CBN-advies 126/3 - Vervaardigingsprijs : toerekening van creditrente
Het jaarrekeningbesluit van 8 oktober 1976 bepaalt in artikel 22, tweede lid, dat in de vervaardigingsprijs van bestellingen in uitvoering de rente op vreemd vermogen aangewend voor de financiering van de produktie mag worden opgenomen, dit voor zover de produktie of de uitvoering meer dan één jaar bestrijkt. Daarnaast is vereist dat deze rente op de normale uitvoeringstermijn van deze bestellingen betrekking heeft.
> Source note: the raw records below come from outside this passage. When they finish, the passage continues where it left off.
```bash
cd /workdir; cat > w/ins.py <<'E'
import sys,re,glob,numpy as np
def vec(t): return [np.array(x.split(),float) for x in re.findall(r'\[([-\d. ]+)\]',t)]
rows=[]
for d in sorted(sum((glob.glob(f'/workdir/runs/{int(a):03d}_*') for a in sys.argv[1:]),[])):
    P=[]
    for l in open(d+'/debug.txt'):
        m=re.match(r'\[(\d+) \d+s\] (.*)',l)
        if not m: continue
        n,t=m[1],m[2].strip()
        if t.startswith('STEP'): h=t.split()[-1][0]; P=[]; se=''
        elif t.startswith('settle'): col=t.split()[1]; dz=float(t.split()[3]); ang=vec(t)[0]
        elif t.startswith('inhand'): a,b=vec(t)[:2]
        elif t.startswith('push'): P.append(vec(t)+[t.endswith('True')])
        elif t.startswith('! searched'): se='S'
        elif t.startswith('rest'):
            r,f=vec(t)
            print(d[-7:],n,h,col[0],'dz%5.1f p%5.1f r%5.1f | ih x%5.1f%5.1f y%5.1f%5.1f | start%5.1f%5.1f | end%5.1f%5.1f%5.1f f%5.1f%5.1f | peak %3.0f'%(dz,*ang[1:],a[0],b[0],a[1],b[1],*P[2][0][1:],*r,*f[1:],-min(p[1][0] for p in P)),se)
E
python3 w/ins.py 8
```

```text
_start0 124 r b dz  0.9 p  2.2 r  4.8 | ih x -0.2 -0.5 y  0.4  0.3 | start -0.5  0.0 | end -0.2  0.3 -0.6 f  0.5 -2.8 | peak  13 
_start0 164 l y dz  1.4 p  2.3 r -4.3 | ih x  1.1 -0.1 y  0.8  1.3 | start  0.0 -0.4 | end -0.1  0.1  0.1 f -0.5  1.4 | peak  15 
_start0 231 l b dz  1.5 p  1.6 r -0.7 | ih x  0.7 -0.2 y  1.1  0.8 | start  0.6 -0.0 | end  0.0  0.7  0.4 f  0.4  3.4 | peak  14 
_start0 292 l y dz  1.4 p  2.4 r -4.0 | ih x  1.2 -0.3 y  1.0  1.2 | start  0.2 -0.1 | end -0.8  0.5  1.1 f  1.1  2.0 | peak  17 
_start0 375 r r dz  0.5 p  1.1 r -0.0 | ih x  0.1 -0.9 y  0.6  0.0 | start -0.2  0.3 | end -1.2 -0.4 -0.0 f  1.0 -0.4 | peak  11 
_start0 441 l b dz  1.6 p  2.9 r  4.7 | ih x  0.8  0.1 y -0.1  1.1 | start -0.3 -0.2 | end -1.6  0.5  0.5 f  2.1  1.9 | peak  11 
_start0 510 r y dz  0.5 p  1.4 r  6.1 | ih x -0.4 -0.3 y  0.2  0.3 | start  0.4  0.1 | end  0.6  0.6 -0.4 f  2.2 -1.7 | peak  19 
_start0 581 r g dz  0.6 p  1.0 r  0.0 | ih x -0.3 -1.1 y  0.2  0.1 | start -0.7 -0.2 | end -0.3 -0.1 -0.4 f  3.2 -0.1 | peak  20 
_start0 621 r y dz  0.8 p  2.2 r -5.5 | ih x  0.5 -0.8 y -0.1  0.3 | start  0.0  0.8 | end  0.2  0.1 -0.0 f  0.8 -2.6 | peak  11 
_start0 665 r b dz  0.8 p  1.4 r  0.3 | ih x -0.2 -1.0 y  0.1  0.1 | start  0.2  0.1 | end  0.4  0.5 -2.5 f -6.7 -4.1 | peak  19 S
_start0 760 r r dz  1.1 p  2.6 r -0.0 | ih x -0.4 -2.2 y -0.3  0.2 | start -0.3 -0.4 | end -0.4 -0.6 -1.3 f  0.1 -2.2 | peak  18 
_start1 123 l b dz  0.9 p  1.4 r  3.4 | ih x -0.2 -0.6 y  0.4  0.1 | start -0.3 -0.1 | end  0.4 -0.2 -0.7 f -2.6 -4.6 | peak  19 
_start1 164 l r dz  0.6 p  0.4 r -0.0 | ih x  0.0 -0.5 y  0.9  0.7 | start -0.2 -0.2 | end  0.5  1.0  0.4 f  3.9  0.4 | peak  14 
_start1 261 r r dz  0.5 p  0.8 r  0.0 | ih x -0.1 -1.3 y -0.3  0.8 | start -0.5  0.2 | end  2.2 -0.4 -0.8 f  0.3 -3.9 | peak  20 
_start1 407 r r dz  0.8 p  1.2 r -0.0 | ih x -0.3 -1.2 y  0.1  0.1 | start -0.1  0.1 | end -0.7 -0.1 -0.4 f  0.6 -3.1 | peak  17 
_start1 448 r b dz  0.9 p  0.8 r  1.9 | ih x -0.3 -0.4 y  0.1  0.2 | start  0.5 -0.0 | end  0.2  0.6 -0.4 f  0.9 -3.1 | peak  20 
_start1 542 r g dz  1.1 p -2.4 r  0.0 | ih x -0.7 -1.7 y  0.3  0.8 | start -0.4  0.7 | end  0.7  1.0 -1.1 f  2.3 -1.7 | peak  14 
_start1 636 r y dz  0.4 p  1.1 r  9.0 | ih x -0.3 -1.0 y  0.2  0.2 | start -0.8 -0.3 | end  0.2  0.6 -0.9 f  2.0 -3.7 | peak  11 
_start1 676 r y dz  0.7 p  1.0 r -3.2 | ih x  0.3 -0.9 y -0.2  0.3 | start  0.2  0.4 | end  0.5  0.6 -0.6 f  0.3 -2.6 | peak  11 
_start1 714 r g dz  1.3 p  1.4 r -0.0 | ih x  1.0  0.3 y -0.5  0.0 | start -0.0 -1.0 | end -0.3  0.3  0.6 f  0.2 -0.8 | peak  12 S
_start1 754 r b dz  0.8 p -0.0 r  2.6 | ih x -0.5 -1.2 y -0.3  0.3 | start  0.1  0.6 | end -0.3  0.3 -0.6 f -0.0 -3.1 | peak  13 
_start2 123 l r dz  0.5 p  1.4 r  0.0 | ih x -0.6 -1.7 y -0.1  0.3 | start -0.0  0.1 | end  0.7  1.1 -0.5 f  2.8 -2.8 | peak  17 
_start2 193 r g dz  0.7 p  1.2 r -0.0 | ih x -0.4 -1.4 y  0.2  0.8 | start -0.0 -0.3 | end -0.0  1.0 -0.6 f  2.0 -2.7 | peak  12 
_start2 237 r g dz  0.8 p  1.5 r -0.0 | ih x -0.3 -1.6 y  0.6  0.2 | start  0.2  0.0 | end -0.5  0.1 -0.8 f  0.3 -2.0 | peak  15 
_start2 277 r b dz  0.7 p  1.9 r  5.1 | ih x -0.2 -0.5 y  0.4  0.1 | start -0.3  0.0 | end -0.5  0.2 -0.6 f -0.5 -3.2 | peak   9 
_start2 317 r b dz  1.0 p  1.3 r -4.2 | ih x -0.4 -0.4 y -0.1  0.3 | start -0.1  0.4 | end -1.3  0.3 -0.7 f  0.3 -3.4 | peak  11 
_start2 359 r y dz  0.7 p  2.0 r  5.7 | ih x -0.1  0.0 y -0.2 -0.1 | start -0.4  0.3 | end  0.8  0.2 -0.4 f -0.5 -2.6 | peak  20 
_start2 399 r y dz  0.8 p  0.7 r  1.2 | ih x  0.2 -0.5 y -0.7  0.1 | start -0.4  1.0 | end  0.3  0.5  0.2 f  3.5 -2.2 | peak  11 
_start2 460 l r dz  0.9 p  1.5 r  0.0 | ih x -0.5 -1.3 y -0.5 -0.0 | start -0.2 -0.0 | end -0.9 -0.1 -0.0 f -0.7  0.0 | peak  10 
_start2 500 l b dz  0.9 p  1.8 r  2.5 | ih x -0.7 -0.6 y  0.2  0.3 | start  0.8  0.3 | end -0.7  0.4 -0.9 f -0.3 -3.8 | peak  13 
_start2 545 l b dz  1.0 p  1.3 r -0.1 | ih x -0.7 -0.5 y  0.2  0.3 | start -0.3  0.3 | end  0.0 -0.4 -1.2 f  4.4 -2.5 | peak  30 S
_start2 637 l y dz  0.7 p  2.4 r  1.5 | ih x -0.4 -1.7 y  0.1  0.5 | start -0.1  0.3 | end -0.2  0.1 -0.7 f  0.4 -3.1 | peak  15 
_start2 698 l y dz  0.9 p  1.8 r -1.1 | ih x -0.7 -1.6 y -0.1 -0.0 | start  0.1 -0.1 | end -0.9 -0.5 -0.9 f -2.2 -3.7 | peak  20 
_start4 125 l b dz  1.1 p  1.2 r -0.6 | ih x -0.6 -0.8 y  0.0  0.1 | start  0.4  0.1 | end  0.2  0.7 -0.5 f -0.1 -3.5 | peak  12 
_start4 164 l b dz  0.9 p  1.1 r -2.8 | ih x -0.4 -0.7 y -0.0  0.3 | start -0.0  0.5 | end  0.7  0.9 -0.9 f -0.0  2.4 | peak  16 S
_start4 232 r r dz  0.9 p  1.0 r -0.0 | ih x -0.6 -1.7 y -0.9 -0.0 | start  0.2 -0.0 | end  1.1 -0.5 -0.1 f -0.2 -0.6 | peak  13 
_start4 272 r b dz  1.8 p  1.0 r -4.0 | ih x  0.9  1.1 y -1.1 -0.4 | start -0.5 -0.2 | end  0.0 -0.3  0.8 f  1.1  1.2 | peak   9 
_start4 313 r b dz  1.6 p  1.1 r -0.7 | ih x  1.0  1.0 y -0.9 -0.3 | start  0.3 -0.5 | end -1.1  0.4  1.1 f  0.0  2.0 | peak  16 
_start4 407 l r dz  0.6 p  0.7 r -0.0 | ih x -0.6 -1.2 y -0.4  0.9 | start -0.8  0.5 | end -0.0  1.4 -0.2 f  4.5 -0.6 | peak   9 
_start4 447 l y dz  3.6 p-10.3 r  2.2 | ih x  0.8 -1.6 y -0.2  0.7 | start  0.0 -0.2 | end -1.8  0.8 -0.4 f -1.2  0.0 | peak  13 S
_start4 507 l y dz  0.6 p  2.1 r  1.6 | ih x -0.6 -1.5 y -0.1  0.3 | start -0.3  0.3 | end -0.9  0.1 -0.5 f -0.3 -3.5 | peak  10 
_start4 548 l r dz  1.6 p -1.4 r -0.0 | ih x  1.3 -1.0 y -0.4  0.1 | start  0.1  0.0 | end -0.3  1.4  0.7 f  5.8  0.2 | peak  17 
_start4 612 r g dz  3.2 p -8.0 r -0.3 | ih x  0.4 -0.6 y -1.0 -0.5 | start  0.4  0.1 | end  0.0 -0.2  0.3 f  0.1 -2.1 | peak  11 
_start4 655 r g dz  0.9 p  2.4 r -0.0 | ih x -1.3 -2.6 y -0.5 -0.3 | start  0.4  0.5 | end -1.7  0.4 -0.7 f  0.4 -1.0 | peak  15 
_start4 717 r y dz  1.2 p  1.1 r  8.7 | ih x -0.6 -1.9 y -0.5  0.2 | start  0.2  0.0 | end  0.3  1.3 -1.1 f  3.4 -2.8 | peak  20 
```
Wanneer de rente in de vervaardigingsprijs wordt opgenomen dient zulks bij de waarderingsregels in de toelichting te worden vermeld.
Wanneer een onderneming voorschotten ontvangt op bestellingen en deze voorlopig belegt, rijst de vraag naar de toerekening van de creditrente van deze voorlopige belegging aan de vervaardigingsprijs van de betreffende bestellingen.
De Commissie is van mening dat in de regel zulke toerekening niet toelaatbaar is, en wel onder meer om volgende redenen :
- de omschrijving van de vervaardigingsprijs vervat in artikel 22 van het koninklijk besluit van 8 oktober 1976 omvat uitsluitend kosten, die dus een kostprijsverhogende uitwerking hebben;
- de bestanddelen van de vervaardigingsprijs worden, in de boekhouding en de jaarrekening, eerst naar hun aard verwerkt en vandaar overgeheveld naar de voorraden en naar de bestellingen in uitvoering via de rubriek Wijziging in de voorraad goederen in bewerking en gereed produkt en in de bestellingen in uitvoering, zonder rechtstreekse toerekening aan de betrokken bestelling.
De Commissie is evenwel van oordeel dat, indien de onderneming bij de bepaling van de prijsofferte rekening heeft gehouden met de opbrengst uit de voorlopige belegging van de bedongen voorschotten, zij er terecht mag van uitgaan dat deze rente integrerend deel uitmaakt van de vervaardigingsprijs van de betrokken bestelling.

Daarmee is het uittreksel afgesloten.